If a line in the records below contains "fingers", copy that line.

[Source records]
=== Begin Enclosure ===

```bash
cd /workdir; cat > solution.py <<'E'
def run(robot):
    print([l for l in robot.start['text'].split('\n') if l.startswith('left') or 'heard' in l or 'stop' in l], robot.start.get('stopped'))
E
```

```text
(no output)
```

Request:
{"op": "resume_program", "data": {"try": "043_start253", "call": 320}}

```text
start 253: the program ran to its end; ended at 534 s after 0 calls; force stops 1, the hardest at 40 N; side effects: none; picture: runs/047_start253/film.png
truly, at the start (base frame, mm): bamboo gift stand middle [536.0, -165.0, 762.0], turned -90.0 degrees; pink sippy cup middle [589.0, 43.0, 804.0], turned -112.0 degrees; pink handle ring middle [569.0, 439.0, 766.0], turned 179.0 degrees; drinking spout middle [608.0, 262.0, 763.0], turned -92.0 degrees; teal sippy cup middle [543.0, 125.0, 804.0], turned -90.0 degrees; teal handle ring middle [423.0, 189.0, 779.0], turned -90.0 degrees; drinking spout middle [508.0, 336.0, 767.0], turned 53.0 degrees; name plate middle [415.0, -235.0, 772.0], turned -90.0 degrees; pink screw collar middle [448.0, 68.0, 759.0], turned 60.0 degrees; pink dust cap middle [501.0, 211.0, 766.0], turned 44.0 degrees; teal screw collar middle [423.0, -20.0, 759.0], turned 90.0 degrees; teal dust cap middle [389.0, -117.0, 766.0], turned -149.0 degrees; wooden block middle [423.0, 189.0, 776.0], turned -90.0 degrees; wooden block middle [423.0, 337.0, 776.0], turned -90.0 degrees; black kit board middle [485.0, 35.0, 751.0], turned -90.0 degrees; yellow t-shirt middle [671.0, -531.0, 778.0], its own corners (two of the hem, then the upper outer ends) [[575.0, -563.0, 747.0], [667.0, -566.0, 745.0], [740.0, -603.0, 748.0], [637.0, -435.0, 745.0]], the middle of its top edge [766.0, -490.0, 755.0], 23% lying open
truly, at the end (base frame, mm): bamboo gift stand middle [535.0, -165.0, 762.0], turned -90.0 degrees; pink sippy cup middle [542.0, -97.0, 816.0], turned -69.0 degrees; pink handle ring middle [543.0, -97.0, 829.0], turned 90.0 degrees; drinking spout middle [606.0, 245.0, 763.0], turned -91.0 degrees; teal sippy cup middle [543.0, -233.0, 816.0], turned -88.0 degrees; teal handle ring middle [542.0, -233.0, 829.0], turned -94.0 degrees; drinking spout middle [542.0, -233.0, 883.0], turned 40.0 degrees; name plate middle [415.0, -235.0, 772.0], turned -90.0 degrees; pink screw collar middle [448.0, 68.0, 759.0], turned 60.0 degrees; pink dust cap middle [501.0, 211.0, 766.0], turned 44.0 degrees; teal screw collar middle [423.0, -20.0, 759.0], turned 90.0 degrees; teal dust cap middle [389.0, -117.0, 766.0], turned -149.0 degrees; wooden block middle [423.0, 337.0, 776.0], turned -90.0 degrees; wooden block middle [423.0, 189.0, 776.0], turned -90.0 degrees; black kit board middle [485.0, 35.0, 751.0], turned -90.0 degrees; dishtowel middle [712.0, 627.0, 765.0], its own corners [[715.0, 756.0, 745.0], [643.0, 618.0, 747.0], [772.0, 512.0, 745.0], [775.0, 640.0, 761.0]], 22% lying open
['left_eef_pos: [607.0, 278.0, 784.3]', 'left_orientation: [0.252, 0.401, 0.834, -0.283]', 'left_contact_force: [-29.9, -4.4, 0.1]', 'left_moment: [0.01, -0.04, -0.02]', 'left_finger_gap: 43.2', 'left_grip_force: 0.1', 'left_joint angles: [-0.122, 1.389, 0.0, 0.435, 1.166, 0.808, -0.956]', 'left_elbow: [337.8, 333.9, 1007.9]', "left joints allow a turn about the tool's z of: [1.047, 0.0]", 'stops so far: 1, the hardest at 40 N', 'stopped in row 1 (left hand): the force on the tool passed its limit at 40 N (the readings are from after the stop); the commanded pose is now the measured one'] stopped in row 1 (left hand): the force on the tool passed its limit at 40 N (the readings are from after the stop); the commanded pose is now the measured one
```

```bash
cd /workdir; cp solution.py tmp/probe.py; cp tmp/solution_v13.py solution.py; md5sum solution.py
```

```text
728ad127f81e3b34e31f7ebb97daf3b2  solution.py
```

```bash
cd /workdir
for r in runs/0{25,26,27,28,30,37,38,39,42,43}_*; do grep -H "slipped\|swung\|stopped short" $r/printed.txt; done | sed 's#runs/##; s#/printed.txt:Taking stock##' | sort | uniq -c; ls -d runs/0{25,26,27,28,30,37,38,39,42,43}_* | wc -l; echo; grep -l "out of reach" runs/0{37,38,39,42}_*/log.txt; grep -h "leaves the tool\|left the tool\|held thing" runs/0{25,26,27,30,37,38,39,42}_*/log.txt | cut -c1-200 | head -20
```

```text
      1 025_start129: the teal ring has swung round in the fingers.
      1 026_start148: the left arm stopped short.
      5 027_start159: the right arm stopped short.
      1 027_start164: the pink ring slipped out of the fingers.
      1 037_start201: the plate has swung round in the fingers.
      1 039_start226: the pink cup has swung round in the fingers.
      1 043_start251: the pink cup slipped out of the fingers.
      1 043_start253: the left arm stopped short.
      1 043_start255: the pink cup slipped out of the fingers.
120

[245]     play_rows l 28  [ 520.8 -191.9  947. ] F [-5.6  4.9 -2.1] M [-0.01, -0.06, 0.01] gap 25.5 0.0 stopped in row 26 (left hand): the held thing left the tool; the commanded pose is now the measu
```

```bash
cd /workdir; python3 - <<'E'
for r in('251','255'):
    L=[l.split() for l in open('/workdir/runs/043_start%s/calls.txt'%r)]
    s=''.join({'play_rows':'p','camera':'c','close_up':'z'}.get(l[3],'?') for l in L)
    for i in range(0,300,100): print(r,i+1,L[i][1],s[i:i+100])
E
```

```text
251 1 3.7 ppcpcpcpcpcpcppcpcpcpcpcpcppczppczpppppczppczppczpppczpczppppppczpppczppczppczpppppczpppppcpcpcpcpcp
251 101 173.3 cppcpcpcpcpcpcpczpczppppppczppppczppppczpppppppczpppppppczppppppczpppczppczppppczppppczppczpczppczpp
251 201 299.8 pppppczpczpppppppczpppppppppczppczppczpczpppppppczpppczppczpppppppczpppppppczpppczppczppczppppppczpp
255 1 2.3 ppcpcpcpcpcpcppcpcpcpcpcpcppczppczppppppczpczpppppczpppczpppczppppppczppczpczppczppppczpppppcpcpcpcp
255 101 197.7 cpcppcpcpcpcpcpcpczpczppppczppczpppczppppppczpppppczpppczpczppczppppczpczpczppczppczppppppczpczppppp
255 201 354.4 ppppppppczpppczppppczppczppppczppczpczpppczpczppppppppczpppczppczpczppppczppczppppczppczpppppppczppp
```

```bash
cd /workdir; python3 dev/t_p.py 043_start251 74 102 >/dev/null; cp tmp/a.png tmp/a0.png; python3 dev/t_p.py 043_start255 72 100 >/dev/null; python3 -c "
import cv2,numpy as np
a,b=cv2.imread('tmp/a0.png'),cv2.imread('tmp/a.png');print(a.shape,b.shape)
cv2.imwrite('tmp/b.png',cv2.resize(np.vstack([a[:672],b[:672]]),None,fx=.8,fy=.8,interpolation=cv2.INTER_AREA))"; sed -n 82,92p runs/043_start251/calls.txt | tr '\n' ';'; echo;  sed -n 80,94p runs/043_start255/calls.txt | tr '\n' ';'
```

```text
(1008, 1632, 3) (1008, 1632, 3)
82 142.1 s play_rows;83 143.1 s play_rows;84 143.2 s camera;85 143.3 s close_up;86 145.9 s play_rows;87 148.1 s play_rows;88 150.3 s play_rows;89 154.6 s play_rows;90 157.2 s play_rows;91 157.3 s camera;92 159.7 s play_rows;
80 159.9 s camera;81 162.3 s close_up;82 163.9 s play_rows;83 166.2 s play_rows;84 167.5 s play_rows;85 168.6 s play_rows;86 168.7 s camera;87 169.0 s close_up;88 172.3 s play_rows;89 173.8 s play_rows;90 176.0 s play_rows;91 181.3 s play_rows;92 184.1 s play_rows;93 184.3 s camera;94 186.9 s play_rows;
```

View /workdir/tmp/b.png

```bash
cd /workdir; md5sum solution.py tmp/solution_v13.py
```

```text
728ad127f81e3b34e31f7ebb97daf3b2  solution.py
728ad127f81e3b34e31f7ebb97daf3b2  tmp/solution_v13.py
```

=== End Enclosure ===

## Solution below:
      1 025_start129: the teal ring has swung round in the fingers.
      1 027_start164: the pink ring slipped out of the fingers.
      1 037_start201: the plate has swung round in the fingers.
      1 039_start226: the pink cup has swung round in the fingers.
      1 043_start251: the pink cup slipped out of the fingers.
      1 043_start255: the pink cup slipped out of the fingers.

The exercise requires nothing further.